A NEW, EXTINCT PLEISTOCENE REEF CORAL FROM THE MONTASTRAEA "ANNULARIS" SPECIES COMPLEX

JOHN M. PANDOLFI1

1 Centre for Marine Studies and Department of Earth Sciences, University of Queensland, Brisbane, Queensland 4072, Australia, <j.pandolfi{at}uq.edu.au>

A new species of the Montastraea "annularis" species complex is herein described from Pleistocene coral reefs of the Caribbean Sea. The species, Montastraea nancyi n. sp., had a broad geographic distribution at mainly insular sites 125 Ka. It has a fossil record extending from >600 Ka (thousand years) to 82 Ka, both first and last occurrences exclusively on the island of Barbados. It also had a broad environmental tolerance, occurring in fringing, windward back-reef and reef-crest, leeward reef-crest, and lagoonal patch-reef environments.
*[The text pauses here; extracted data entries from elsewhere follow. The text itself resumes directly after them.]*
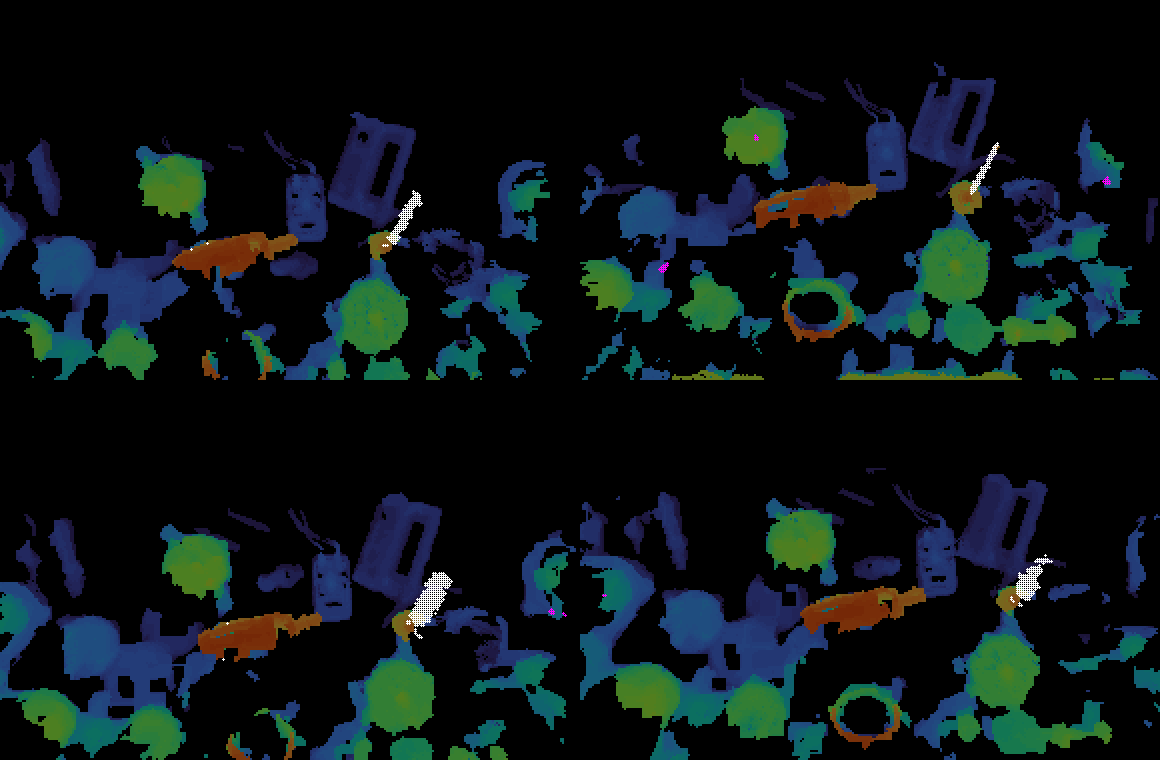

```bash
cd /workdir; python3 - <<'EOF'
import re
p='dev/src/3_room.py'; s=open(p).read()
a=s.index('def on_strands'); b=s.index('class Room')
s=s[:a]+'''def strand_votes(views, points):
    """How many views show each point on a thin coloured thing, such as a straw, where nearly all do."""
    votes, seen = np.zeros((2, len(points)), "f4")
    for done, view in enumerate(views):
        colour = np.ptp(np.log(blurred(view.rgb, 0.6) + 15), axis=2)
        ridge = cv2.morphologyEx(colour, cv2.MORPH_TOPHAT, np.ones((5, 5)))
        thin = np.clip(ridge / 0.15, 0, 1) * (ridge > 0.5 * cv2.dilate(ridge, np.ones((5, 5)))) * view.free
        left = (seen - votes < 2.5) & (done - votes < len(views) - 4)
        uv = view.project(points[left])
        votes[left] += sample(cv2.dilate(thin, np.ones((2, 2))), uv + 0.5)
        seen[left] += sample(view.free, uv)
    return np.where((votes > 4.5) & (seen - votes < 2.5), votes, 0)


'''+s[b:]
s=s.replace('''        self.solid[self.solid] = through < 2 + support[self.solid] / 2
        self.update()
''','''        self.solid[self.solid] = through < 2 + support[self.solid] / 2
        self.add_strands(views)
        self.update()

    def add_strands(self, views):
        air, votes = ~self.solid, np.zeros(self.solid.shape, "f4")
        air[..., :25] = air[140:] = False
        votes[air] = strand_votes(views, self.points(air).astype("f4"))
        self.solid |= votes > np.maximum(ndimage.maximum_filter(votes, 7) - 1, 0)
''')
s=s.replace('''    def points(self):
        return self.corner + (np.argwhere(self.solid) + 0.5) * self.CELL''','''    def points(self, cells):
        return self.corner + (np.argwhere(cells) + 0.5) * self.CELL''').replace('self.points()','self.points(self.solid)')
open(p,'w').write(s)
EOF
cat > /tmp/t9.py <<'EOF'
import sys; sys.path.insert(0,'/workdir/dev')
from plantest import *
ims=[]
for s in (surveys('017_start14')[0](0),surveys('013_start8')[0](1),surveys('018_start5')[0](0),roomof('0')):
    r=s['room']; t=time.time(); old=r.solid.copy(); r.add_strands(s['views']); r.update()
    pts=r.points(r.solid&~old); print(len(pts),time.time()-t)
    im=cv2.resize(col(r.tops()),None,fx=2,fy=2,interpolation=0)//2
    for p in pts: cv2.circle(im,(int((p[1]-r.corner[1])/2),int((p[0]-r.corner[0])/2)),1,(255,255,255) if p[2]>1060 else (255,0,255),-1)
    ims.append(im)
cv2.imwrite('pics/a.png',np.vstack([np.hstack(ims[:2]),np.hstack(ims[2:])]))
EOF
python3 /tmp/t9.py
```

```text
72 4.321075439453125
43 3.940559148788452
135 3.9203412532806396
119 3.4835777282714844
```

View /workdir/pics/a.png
In every habitat in which it lived, there are examples that it either dominated the coral fauna or shared dominance with Acropora palmata, a dominant shallow water coral in high-energy Pleistocene and modern reefs. The extinction of Montastraea nancyi resulted in evolutionary and ecological change in surviving members of the M. "annularis" species complex.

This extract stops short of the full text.